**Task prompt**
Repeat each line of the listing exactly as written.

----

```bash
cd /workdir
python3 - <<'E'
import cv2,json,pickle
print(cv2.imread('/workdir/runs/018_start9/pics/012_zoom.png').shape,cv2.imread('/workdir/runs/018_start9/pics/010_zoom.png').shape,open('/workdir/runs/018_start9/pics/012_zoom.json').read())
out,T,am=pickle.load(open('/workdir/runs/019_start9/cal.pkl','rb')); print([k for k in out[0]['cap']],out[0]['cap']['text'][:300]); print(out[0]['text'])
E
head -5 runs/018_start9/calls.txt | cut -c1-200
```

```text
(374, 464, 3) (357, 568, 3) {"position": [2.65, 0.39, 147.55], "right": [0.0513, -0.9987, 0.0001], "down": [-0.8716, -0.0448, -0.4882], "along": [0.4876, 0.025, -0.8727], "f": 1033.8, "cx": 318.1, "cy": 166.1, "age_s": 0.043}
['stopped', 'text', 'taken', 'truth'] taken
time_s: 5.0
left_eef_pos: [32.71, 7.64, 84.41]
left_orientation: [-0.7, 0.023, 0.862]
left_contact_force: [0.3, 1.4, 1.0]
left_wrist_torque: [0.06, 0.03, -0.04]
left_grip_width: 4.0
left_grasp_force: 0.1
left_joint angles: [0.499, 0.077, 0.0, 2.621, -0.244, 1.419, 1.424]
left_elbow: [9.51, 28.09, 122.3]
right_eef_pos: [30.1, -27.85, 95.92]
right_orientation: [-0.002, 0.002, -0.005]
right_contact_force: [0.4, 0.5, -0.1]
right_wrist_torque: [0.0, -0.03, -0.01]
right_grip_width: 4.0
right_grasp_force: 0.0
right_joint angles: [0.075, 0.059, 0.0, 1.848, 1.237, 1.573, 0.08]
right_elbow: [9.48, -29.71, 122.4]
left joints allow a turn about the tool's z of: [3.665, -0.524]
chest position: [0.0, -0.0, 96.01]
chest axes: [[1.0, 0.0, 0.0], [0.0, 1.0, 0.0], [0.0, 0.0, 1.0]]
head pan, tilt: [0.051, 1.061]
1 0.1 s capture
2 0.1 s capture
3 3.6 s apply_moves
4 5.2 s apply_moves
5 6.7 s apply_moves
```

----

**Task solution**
```bash
cd /workdir
python3 - <<'E'
import cv2,json,pickle
print(cv2.imread('/workdir/runs/018_start9/pics/012_zoom.png').shape,cv2.imread('/workdir/runs/018_start9/pics/010_zoom.png').shape,open('/workdir/runs/018_start9/pics/012_zoom.json').read())
out,T,am=pickle.load(open('/workdir/runs/019_start9/cal.pkl','rb')); print([k for k in out[0]['cap']],out[0]['cap']['text'][:300]); print(out[0]['text'])
E
head -5 runs/018_start9/calls.txt | cut -c1-200
```

```text
(374, 464, 3) (357, 568, 3) {"position": [2.65, 0.39, 147.55], "right": [0.0513, -0.9987, 0.0001], "down": [-0.8716, -0.0448, -0.4882], "along": [0.4876, 0.025, -0.8727], "f": 1033.8, "cx": 318.1, "cy": 166.1, "age_s": 0.043}
['stopped', 'text', 'taken', 'truth'] taken
time_s: 5.0
left_eef_pos: [32.71, 7.64, 84.41]
left_orientation: [-0.7, 0.023, 0.862]
left_contact_force: [0.3, 1.4, 1.0]
left_wrist_torque: [0.06, 0.03, -0.04]
left_grip_width: 4.0
left_grasp_force: 0.1
left_joint angles: [0.499, 0.077, 0.0, 2.621, -0.244, 1.419, 1.424]
left_elbow: [9.51, 28.09, 122.3]
right_eef_pos: [30.1, -27.85, 95.92]
right_orientation: [-0.002, 0.002, -0.005]
right_contact_force: [0.4, 0.5, -0.1]
right_wrist_torque: [0.0, -0.03, -0.01]
right_grip_width: 4.0
right_grasp_force: 0.0
right_joint angles: [0.075, 0.059, 0.0, 1.848, 1.237, 1.573, 0.08]
right_elbow: [9.48, -29.71, 122.4]
left joints allow a turn about the tool's z of: [3.665, -0.524]
chest position: [0.0, -0.0, 96.01]
chest axes: [[1.0, 0.0, 0.0], [0.0, 1.0, 0.0], [0.0, 0.0, 1.0]]
head pan, tilt: [0.051, 1.061]
1 0.1 s capture
2 0.1 s capture
3 3.6 s apply_moves
4 5.2 s apply_moves
5 6.7 s apply_moves
```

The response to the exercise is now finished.